The Economy That Cried Wolf (Of Wall Street)

(title card concept stolen from Martin Scorsese and Jesse Hawken)

This past March, when the pandemic shut the economy down by forcing everyone to stay home from work, may have been the last time the stock market worked the way it was supposed to. The major equity indexes, the minor equity indexes, and the bond markets… all fell out of bed in a reasonable response to the obvious: There wasn’t going to be any more money coming in.

The massive daisy chain of corporate bonds that held the balance sheets of the companies that own and operate vital portions of the economy was in danger of falling apart, because the money being earned to make the payments wasn’t going to be earned anymore. Massive defaults were inevitable.
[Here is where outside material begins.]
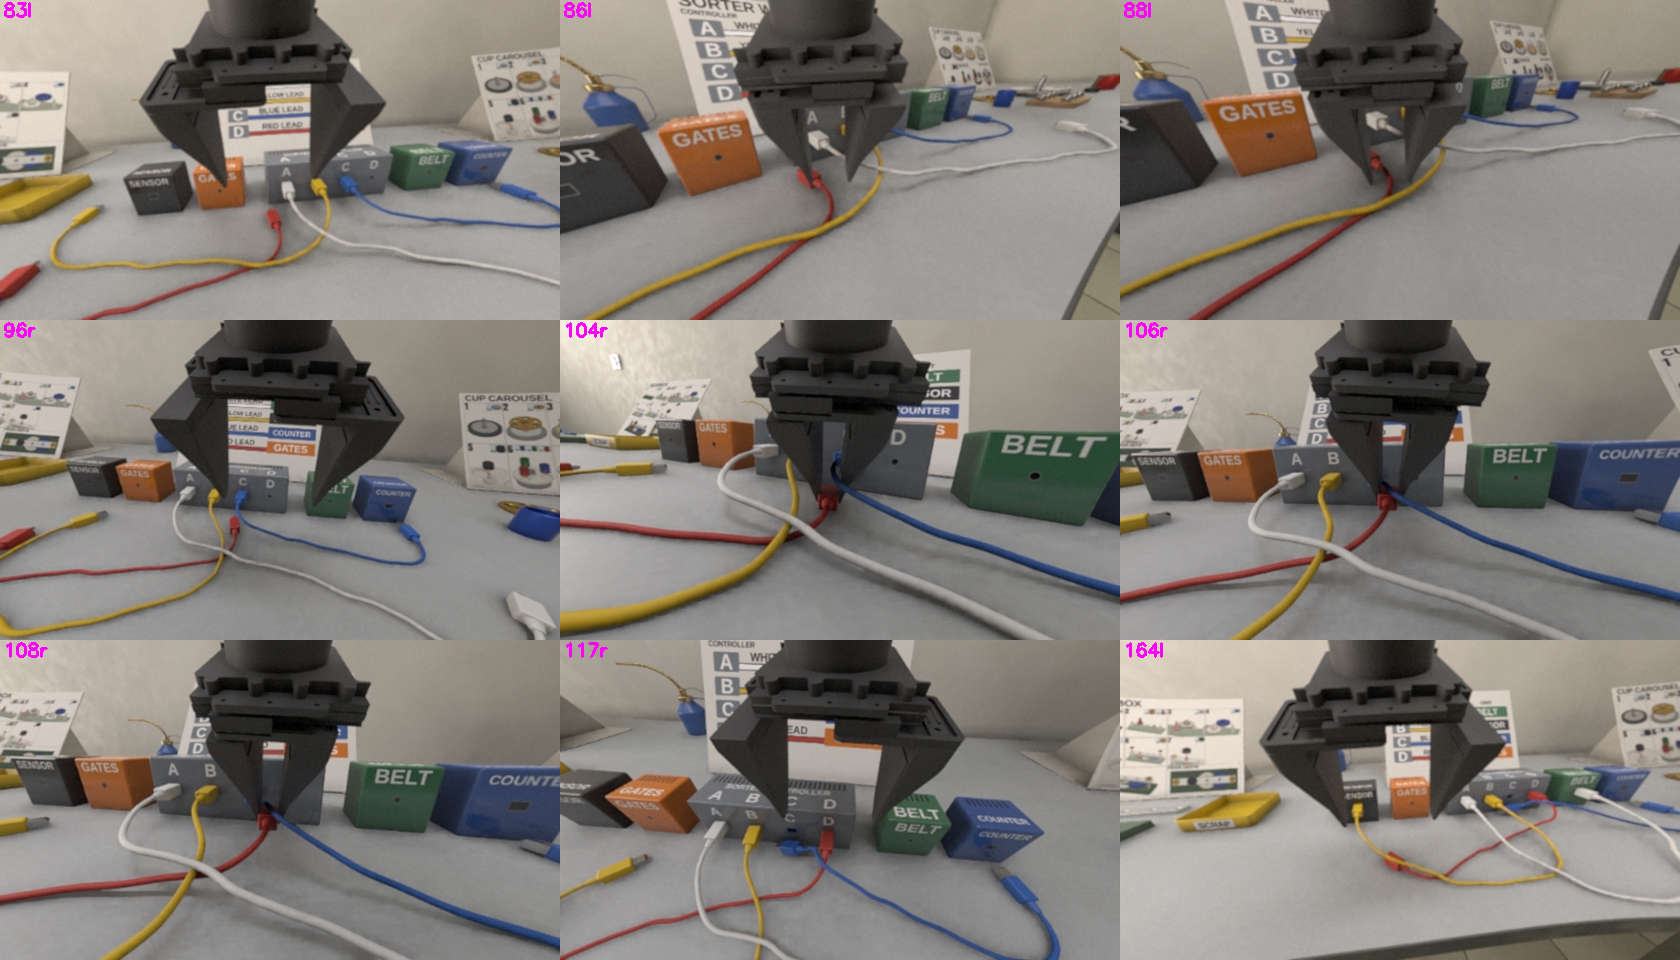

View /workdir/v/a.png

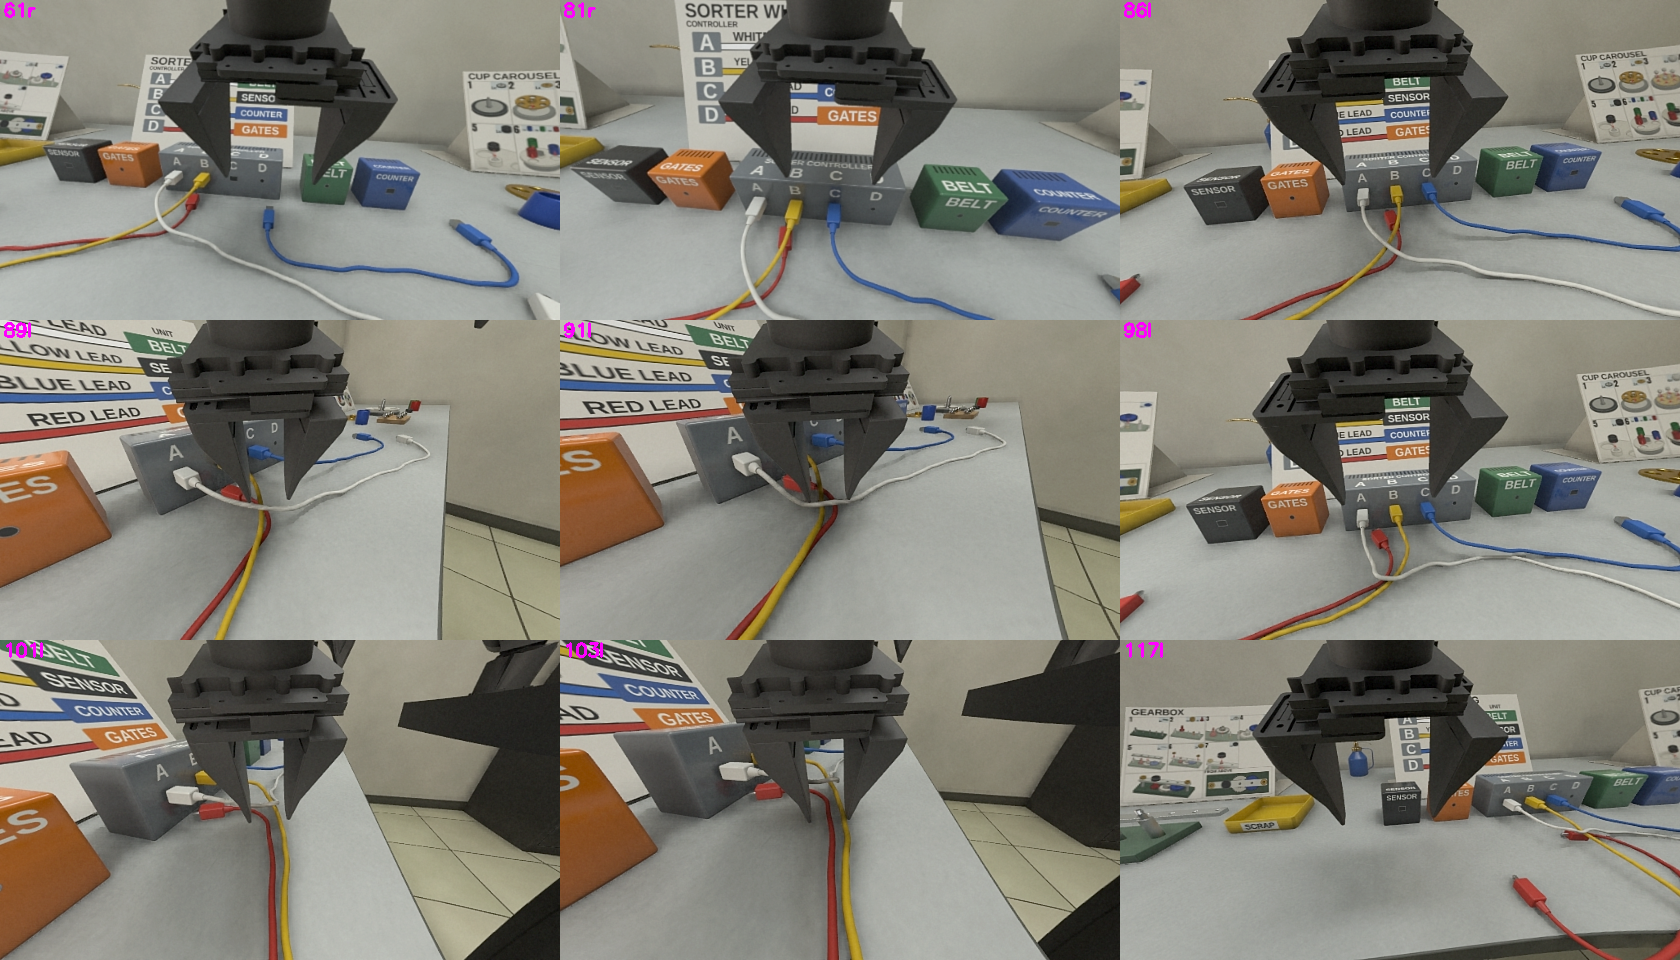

The Federal Reserve and the US Treasury, who are tasked with preventing that sort of thing, made damned sure it didn’t happen. They stepped up with the money and backing to float the whole works. They got under the bond market and made all that garbage corporate debt practically government paper.

They “lent” trillions to the commercial banks, who made forgivable PPP loans to their business clients at their own discretion. An ocean of money flooded into a financial system nominally tied to an economy that suddenly had a lot fewer places to earn it.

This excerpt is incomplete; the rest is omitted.